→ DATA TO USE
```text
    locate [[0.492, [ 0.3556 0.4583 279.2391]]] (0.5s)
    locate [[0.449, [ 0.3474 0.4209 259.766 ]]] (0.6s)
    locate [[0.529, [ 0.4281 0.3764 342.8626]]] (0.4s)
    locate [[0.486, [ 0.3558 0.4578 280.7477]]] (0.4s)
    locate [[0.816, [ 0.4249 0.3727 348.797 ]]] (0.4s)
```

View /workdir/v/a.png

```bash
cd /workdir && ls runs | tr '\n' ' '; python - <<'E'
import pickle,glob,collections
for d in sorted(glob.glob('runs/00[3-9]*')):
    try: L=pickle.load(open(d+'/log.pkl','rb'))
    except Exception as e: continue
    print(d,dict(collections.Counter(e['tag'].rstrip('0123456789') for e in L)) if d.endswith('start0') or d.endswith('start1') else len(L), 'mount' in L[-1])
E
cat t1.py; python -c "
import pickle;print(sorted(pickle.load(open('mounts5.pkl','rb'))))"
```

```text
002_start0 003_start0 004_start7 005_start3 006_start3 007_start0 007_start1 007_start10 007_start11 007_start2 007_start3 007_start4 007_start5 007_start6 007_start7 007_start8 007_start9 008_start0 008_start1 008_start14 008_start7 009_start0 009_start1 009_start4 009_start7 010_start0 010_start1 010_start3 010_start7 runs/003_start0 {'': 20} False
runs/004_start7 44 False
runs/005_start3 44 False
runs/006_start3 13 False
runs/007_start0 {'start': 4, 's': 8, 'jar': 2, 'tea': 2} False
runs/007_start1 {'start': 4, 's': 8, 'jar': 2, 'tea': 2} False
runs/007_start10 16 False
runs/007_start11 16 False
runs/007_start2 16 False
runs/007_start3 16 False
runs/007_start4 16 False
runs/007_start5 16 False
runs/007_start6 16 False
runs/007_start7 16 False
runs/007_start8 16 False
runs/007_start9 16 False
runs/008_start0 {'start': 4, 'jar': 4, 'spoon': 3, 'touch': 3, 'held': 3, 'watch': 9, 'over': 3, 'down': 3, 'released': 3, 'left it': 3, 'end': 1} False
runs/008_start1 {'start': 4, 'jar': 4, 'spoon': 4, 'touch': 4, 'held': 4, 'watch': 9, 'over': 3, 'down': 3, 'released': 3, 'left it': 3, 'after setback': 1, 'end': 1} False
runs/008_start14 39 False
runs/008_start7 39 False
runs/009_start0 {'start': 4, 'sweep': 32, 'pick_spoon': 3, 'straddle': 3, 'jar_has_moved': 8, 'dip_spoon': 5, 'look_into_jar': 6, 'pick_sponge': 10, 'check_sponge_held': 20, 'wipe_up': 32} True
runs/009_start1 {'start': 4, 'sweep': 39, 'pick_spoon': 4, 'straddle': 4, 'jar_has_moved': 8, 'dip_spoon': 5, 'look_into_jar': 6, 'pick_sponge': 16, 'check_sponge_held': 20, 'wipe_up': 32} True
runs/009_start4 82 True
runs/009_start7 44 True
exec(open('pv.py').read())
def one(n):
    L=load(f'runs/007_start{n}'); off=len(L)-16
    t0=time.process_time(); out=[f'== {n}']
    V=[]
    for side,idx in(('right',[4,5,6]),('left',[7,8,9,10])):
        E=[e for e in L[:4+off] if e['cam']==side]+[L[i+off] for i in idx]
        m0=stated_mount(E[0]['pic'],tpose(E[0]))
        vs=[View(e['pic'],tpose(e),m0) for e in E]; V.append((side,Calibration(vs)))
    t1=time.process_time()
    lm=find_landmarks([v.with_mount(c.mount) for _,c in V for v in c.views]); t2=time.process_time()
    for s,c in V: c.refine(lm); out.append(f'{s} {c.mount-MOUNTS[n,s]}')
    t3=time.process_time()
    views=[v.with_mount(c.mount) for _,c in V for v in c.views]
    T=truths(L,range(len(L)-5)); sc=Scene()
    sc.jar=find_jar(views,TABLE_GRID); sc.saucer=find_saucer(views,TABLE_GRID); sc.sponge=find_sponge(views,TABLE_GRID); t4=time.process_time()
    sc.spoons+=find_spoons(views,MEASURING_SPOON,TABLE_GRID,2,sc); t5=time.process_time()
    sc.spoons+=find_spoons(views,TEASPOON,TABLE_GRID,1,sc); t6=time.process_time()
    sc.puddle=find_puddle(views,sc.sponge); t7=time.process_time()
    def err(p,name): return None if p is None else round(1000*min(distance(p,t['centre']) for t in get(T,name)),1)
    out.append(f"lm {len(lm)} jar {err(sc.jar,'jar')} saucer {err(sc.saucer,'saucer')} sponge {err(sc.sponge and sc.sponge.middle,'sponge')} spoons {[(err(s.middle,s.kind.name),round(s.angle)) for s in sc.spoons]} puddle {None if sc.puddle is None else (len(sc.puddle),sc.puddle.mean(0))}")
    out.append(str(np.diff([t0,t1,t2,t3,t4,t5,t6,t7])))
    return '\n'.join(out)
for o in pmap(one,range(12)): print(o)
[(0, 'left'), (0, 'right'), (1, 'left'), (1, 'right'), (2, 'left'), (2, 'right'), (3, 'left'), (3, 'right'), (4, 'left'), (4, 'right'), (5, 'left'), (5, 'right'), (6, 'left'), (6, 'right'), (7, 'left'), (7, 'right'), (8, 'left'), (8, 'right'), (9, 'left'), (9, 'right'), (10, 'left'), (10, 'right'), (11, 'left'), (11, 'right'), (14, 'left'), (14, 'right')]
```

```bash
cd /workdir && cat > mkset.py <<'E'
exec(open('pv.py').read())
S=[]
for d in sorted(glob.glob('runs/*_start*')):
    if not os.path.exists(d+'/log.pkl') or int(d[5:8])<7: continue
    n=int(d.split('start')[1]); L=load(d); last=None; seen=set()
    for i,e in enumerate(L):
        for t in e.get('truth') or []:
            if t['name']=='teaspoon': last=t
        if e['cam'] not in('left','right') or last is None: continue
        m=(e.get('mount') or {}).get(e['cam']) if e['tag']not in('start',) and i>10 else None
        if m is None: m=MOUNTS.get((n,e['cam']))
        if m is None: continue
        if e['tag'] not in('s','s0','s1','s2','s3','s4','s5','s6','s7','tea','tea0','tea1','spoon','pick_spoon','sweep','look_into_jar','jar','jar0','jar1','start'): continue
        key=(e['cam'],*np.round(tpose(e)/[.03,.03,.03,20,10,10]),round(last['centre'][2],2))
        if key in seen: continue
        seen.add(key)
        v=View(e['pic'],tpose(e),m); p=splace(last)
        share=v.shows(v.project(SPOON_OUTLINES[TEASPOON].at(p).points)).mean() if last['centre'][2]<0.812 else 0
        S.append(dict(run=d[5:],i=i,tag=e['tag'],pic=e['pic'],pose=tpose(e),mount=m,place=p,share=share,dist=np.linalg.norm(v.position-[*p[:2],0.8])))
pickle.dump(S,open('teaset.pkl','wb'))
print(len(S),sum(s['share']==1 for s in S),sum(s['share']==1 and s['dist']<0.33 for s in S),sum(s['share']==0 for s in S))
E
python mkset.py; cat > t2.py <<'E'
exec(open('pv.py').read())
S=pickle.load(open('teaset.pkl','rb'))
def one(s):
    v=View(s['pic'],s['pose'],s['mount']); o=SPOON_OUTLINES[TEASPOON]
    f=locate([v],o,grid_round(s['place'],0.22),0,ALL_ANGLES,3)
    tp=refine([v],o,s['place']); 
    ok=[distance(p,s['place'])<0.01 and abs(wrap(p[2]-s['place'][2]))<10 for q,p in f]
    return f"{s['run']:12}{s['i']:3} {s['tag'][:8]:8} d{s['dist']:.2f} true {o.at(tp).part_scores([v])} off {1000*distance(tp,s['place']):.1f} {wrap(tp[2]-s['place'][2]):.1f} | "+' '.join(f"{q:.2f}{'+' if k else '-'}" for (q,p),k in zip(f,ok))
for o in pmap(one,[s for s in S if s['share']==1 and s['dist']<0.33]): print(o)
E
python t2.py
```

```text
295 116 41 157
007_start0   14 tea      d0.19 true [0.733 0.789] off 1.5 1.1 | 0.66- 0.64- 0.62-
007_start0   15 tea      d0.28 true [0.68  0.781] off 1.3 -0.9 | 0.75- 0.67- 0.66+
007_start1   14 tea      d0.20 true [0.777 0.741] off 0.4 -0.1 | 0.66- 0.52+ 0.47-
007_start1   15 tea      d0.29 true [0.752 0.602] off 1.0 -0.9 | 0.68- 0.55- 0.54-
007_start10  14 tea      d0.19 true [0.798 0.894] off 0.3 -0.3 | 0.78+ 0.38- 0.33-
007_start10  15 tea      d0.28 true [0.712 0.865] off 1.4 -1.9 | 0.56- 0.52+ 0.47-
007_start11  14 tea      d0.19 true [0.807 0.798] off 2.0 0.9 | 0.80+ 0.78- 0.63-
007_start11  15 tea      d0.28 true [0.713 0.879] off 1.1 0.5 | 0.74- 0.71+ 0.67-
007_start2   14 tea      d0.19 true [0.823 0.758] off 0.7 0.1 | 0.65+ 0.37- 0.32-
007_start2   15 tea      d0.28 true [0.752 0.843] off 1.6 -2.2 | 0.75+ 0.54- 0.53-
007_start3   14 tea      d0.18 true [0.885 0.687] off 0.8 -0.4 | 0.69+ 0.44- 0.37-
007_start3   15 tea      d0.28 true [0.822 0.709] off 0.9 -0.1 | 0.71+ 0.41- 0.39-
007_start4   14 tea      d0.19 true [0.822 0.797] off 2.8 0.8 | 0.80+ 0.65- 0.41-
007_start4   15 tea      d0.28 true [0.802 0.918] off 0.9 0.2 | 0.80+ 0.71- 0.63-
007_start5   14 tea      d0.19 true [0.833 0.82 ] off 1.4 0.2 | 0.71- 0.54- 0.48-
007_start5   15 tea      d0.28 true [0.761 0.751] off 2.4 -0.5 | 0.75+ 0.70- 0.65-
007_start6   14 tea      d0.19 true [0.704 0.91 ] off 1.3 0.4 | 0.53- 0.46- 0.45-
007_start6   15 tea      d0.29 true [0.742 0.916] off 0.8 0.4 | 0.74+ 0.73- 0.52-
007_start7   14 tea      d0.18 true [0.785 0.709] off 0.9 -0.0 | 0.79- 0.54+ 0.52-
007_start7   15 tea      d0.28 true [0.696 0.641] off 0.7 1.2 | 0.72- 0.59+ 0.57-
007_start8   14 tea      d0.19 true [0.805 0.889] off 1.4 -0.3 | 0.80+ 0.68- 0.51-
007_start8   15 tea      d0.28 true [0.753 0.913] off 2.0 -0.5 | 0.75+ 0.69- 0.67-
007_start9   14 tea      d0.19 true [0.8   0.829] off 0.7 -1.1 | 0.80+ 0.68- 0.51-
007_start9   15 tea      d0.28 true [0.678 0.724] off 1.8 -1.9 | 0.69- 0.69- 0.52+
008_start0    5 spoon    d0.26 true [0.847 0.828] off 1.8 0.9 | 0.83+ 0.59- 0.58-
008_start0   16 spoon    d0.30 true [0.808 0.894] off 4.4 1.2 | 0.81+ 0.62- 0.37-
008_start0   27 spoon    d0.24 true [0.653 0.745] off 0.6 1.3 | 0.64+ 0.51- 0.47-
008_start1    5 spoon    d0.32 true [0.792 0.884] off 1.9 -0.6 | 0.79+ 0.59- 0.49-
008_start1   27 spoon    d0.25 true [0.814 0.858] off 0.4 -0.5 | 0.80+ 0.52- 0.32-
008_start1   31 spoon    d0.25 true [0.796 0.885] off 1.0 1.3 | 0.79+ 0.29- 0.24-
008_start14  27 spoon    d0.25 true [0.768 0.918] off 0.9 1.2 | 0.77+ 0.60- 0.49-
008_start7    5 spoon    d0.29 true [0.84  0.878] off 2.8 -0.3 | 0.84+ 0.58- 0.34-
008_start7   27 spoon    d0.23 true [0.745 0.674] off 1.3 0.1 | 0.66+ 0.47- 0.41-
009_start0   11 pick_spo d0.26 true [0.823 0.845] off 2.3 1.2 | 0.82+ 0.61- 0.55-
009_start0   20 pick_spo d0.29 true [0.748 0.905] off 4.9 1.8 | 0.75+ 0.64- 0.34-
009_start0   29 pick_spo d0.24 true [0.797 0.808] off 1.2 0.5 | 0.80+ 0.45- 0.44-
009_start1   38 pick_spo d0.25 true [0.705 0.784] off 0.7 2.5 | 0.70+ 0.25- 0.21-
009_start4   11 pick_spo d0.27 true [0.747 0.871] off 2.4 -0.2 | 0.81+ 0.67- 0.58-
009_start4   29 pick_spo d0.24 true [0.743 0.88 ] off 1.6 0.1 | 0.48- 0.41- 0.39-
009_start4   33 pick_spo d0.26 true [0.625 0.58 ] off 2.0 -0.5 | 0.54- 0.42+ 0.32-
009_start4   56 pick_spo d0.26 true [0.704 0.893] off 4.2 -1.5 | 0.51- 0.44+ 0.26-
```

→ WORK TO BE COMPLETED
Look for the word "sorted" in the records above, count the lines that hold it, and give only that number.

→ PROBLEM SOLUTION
3